Metals from the Ages #2: Bronze Age
After the Copper Age came the Bronze Age. Again, it was a “mix (of) history, geography, physics, geology, and chemistry”, explains Tomas Pueyo in his post. But we are getting ahead of ourselves. First mankind had to find tin and lead.
“Because
you can make them in a normal
fire pit!”
Lead melts at 327° C. A wood fire easily
reaches 600-800° C. If the ore of lead found itself in a pit fire, the lead got
separated.
“But
lead is not very useful because it’s heavy and way too soft. It couldn’t work
as a tool or as a hand-held weapon.”
The common ore of
lead, galena, has traces of silver. It is likely that humans began to smelt
galena for the silver and lead was just a byproduct.
~~
Tin has an even lower melting point of 232° C.
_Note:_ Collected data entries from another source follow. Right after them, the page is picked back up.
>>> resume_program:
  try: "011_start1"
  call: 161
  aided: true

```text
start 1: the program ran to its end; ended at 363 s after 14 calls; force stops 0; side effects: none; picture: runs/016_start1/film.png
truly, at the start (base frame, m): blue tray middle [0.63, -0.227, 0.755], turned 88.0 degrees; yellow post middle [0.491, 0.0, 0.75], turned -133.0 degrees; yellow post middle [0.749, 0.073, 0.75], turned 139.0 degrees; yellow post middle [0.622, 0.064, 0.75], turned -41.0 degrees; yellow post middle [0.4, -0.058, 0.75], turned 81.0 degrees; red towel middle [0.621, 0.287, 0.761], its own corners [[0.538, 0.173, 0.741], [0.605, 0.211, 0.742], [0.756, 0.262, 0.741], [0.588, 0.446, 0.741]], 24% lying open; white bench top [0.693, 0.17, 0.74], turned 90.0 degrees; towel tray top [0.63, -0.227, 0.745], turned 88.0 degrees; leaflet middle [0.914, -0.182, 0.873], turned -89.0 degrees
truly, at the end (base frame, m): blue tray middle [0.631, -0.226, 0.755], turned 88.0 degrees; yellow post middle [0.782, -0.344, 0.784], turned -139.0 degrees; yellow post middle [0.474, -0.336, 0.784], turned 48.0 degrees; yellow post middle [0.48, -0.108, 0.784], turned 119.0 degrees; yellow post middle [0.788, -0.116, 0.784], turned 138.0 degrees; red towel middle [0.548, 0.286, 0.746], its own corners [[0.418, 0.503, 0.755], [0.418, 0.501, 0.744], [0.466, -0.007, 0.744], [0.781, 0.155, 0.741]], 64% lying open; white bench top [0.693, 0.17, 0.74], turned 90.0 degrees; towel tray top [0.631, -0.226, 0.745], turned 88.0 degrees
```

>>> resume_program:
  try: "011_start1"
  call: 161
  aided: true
But it is brittle and rare, hardly a candidate for a useful metal. But in many
copper mines, tin is also present. And copper, if you remember from the earlier
blog, needed very high temperatures to separate.
“Both
metals (copper and tin) would go into kilns at the same time, forming bronze by
accident. And bronze is very useful.”
How/why is bronze
more useful than copper? (1) It is stronger and harder, enabling
better tools and weapons. (2) It melts at temperatures achievable
by those old human kilns, and the fluid metal could then be cast into different
shapes. (3) Oxidized bronze protects the metal under it, unlike
copper oxide which is flaky, falls off and so the copper continuously corrodes.
(4) Bronze can bounce back into shape, so it began to be used for
making axles, hinges and nails.
All of this meant
bronze tools lasted longer, could be used to clear more forests for
agriculture. Plus, those tools could cut wood like nothing before, allowing for
the construction of boats and ships larger than ever before. Humans could
expand their footprint with the improvements in transportation tech. And trade.
It made for better swords and armours and thus facilitated greater
militarization. All the pre-requisites for the age of empires were created
thanks to bronze.
Funnily, as the
importance of bronze grew, the need for that unimportant-in-itself metal, tin,
also grew (to make bronze):
“The
scarcity of tin drove trade.”
But why trade if
you can conquer the mines? And so bronze triggered both trade and wars. All of
which is why it is called the Bronze Age.
On a side-note, the fact that bronze set off both trade and war is similar to how rare earths triggered trade and now friction. As Mark Twain famously said, history doesn’t always repeat, but it sure rhymes.